Another odd barrage of hate comments against Bailey suggested that mermaids come from European folklore, and, ipso facto, mermaids are white. Indeed, Pliny the Elder insisted he knew a guy who found lots of dead mermaids (nereids). But he didn’t bring his iPhone, so we didn’t have any pics. (Pliny documented it anyway to Emperor Augustus.)

Sadly, this is also mistaken.

Here’s a list of mermaids outside of the Continent:

  • Cameroon: Jengu
  • China:  entities like Hai Ho Shang, also documented in the Yuezhong jianwen (粵中見聞)
  • Colmbia: Hombres caimán
  • Japan: Kappa
  • Java: Nyai Blorong
  • Korea: Sinjike
  • Ojibwe: Nibiinaabe
  • Makira/Solomon Islands: Adaro
  • Ngarrindjeri: Muldjewangk
  • Thailand/Vietnam/Azeroth: Naga and Nagini
  • West Africa: Mami Water
  • Zimbabwe: Njuzu

In One Thousand and One Nights, several tales reference the “sea people,” as well.

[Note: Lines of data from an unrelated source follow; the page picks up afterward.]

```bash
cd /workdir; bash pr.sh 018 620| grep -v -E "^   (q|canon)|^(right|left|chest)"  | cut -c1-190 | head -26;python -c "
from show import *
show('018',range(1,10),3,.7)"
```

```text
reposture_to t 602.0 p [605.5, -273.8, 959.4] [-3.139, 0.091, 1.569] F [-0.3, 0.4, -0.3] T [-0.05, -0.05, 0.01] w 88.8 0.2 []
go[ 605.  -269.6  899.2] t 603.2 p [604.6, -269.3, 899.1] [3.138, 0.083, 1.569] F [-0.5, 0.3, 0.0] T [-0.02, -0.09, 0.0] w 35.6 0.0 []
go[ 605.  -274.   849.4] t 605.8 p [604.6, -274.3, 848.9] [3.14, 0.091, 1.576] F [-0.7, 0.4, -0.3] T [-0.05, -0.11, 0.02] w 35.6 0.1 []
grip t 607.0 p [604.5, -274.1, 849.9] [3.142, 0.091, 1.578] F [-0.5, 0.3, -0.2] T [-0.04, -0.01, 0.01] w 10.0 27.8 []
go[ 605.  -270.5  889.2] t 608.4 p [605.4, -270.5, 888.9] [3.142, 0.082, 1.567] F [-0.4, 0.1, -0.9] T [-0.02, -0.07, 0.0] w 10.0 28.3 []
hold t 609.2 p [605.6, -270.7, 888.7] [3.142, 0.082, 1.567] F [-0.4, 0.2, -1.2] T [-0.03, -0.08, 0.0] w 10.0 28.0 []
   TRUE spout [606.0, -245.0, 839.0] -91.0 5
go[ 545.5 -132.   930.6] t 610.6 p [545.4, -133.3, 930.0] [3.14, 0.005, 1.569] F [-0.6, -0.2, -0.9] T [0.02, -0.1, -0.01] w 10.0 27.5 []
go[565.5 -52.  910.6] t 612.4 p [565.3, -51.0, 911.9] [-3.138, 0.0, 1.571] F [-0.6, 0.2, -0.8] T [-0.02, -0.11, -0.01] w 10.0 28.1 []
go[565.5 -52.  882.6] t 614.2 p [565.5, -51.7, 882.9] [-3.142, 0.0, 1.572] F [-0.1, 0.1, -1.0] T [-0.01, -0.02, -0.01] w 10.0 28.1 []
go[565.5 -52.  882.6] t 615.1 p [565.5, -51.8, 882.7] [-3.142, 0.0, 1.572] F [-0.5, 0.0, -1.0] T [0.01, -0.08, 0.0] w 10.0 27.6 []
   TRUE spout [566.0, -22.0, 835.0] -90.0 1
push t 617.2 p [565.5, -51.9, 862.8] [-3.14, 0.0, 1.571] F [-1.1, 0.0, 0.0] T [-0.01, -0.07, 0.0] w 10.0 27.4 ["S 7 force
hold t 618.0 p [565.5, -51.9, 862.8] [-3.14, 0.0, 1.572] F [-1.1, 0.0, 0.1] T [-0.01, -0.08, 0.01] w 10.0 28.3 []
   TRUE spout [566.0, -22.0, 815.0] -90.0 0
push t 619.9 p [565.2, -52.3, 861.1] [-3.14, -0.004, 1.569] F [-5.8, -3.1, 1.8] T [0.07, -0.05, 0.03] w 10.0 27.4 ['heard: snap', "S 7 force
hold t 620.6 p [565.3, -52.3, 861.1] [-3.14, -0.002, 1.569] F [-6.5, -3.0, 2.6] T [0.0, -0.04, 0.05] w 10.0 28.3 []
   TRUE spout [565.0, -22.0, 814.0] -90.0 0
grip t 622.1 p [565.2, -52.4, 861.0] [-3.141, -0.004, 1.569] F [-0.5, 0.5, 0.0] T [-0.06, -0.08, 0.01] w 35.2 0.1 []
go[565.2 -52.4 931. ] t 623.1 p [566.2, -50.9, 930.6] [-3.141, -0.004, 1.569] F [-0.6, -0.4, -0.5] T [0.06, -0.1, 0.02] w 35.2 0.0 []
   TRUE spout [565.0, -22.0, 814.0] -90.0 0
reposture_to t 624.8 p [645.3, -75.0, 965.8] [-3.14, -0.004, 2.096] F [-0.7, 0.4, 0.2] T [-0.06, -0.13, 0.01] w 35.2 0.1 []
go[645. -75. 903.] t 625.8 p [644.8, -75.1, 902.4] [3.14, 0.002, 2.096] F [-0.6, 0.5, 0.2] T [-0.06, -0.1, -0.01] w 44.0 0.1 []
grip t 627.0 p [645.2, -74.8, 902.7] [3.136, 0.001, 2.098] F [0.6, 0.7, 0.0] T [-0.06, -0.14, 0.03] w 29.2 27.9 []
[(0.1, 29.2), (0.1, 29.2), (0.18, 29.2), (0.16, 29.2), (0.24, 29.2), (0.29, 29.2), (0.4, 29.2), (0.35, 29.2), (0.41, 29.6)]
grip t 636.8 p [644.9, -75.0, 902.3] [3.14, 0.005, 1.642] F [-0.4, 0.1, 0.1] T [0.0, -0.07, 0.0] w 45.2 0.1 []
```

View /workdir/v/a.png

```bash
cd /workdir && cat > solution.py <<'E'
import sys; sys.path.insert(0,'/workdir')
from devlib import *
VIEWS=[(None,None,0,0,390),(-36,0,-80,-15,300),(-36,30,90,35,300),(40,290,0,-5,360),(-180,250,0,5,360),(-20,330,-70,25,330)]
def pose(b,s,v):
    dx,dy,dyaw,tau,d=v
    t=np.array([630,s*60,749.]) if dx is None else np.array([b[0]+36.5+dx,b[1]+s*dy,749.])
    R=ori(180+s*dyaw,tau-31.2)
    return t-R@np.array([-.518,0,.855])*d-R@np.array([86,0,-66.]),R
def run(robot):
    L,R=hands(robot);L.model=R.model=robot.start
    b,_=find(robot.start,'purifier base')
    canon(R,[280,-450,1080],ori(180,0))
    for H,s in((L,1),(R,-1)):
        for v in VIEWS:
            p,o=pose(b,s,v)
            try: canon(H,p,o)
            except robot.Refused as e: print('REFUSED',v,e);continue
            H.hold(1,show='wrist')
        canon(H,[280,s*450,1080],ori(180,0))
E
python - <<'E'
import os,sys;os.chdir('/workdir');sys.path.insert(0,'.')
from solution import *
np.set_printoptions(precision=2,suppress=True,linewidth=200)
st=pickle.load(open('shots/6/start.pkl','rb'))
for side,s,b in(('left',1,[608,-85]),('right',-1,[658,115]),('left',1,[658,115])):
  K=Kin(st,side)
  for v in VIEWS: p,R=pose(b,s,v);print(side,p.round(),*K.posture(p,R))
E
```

What does this have to do with Paganism?  Well, bluntly, we have our own history of challenges with being open to people of color and allowing BIPOC members of our community to express their concerns without resistance and gaslighting.

There is also the obvious reinforcement of classical stories – many if not most are free from the assignment of human skin color to the characters – as racial narratives. Legends and myths express our stories – sometimes warning us about ourselves and other times admiring the grace of the human condition. They are never opportunities to weaponize words into racist panoplies. But the expectation that protagonists from myths or stories are white is cultivated in many spaces, including ours – particularly in the less inclusive areas of our “big tent.”

These are also the stories that are told in many Pagan faiths. It is our duty to remain alert to how they are co-opted. It has already happened in parts of Heathenry and the resistance against that co-option continues to be waged by antiracist Heathens.

Finally, one bizarre attack thread on Bailey and her new role bears mention. It has focused on Black people not having red hair. Those who say that need to have their eyes checked before packing to leave Whiteland.

While they are escaping, if they happen to be worried about the fidelity of the source material in regards to hair color: Andersen never mentions it. And anyway, may I remind you that the little mermaid is a fictional, half-fish teenager?

In the meantime – I suggest not looking at too many images of Jesus.